Sons of Confederate Veterans repairs four graves
Published 12:08 pm Thursday, October 23, 2014
Time has been cruel to Henry R. Allen’s memory.
Allen was barely out of boyhood when he was killed here, 500 miles from his home in Missouri. For untold years, the slab of stone at his gravesite — perhaps the only marker dedicated to the young Confederate private’s 18 years on this Earth — was broken and being swallowed by grass at Cedar Hill Cemetery.
On Wednesday morning, Allen’s gravestone and three others from the 19th century were repaired in an effort led by the local John C. Pemberton Camp of Sons of Confederate Veterans.
Allen’s grave was discovered broken from its base and flat on the ground; its edges long covered in grass.

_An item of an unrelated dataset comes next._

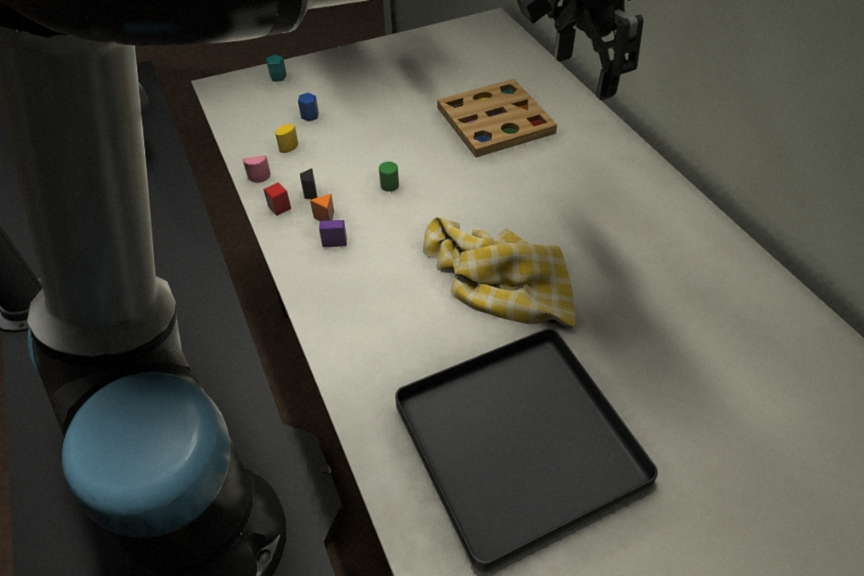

“It looks a lot better than it did laying on the ground with lawnmowers running over it,” said Wayne McMaster, commander of the local SCV camp. “Although it was probably a lawnmower that took it down.”
Allen, a member of Company C of the 3rd Regiment, Missouri Infantry, was 18 when he was killed during the second Union assault on Vicksburg on May 22, 1863. He was one of five men from his regiment killed here in heavy fighting near Stockade Redan.
After his death someone — perhaps family members — placed a simple tombstone at his grave engraved with his name, age, death date, military unit and the words “killed at the Siege of Vicksburg.”
It’s unclear when the gravestone was placed, though it is unlikely a stone would have been erected for the private during the 47-day siege of the city.
“Unless we can find some history on it somewhere, it’s almost impossible to tell,” McMaster said.
Under city policy, tombstones are considered private property and the responsibility for repair of damaged stones falls on family members.
For people like Allen, who died so young and so far away from home, it’s unlikely any family member has visited in more than a century. Many other graves throughout the cemetery are in a state of disrepair with no ancestors alive or nearby to fix them.
SCV members take responsibility for graves of Confederate soldiers buried in Soldiers’ Rest and throughout the cemetery.
Wednesday’s repair job also extended to the stones of Jerry McKenna who died in 1888 and Jacob Weis who died in 1883. Neither man has a marker identifying them as a CSA soldier. The fourth stone repaired — J.G. Sparrow — displays a large CSA logo.
The repair process is tedious and requires shovels, clamps, wire brushes, and industrial epoxy, and plenty of bug spray to kill the unwanted creepy crawlers who live under neglected, broken tombstones.
Neglected graves and ancestors are as old as the cemetery itself.
Some of the men who are buried near Soldiers’ Rest were Confederate soldiers who died at a veterans’ home known as the Confederate Annex, said SCV member Eddy Cresap, who assisted with the gravestone repair.
“When the old veterans died and their families didn’t come pick them up, that’s where they were buried generally,” Cresap said.
That’s not to say that family members of long-dead Confederates don’t visit the graves at Soldiers’ Rest or other dedicated Confederate plots in the cemetery.
“It’s early in the morning, but this is one of the few times I’ve been out here that someone didn’t come up hunting an ancestor,” Cresap said.
Soldiers’ Rest, which continues the graves Confederates killed during the Siege of Vicksburg, remains a major tourist attraction for people seeking a family connection to the war, McMaster said.
“This cemetery brings a lot of people to Vicksburg,” McMaster said.
Those visitors are getting views of broken tombstones and dead trees, John Bullard, who lives on Skyfarm Avenue near the cemetery, said during a recent public hearing on the cemetery.
Bullard presented the city with photos of tree stumps covered in poison ivy and trees that had been scarred by lawnmowers and weed trimmers.
“You give me six men with a pick-up truck and two chainsaws and it can be fixed in a day,” Bullard said. “It’s just not being done, and the whole area is like that.”